I am not able to explain why I cannot let myself relax and truly believe I can reach her through any means, I sincerely tried the meditation above,and for brief moment I saw her running and smiling and so young I hardly recognized her,and at this time I began to get feverishly hot from inside out,but it passed within a minute or so. Then I had urge to write this email,again I apologize,its really really way too long! But I don’t feel any connection or peace,just heartache. She’s buried right beyond my kitchen window,but I refuse to go outside to visit her grave. Not yet at least. Even the curtains are drawn and I have made it clear they are to stay closed.
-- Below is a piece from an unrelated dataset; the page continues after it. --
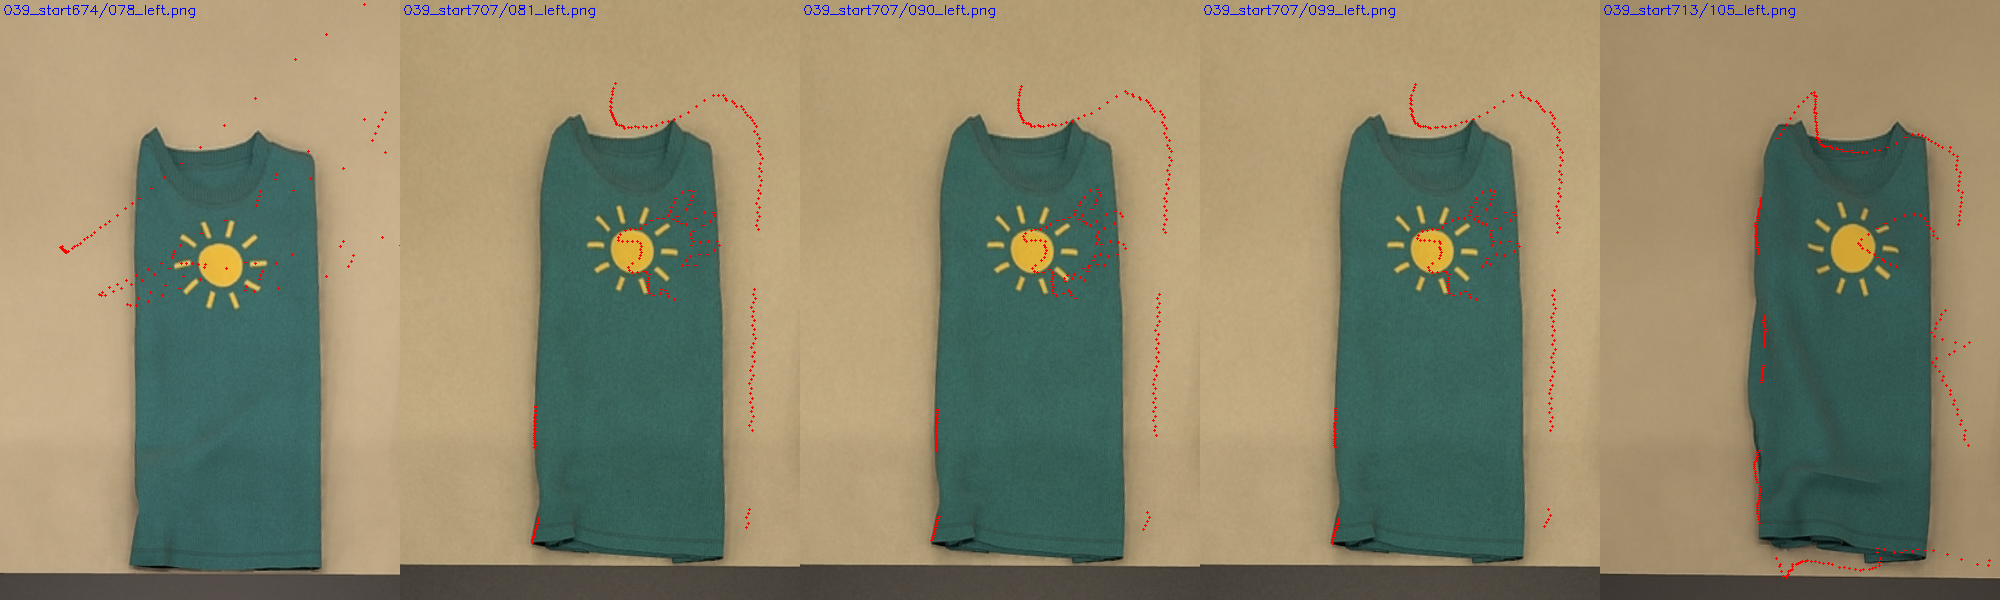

How can I find peace and more importantly,how can I be sure she is happy,safe or anything at all? I have never lost my Faith, I was raised by Christians,and I have whittled my own religious beliefs around theirs,but a bit more simplified version of God’s expectations,though still a Christian nonetheless. I have lost five of my dearest friends and family,within these past five years. My Faith never left me, I will admit I was confused and angry sometimes. So how can Sadie,a dog,a pet, cause me so much grief that I question God,and Heaven and our purpose? I begged for a sign or a miracle and finally for a chance to know she’s happy,not at peace,she deserves happy dammit. But nothing, so that must mean there’s nothing? This is it? I am in a dilemma,a catch 22,or whatever the saying is.. I must either believe God is so sure of himself that he ignores cries of his faithful believers to send a simple sign,and in return I get to go to Heaven and see my beloveds-assuming God has a place in Heaven for dogs,who knows?? Dogs are innocents,as are children,so it’s only fair,right? Now let’s see,that just leaves me one other choice,and if I refuse to believe God is so callous then it must mean there is no God,which means no Heaven and no reunion. No happy place for Sadie Rose. And finally, there is a God who can be merciful,to someone somewhere,and I have Faith this is all justifiable,shut out that voice in my head that says no way could I follow such a cruel deity,once again landing me nowhere near to Heaven and my loved ones. Guess I am lil tired, I am officially rambling. Just thought I would share with you the things that make me go hmm.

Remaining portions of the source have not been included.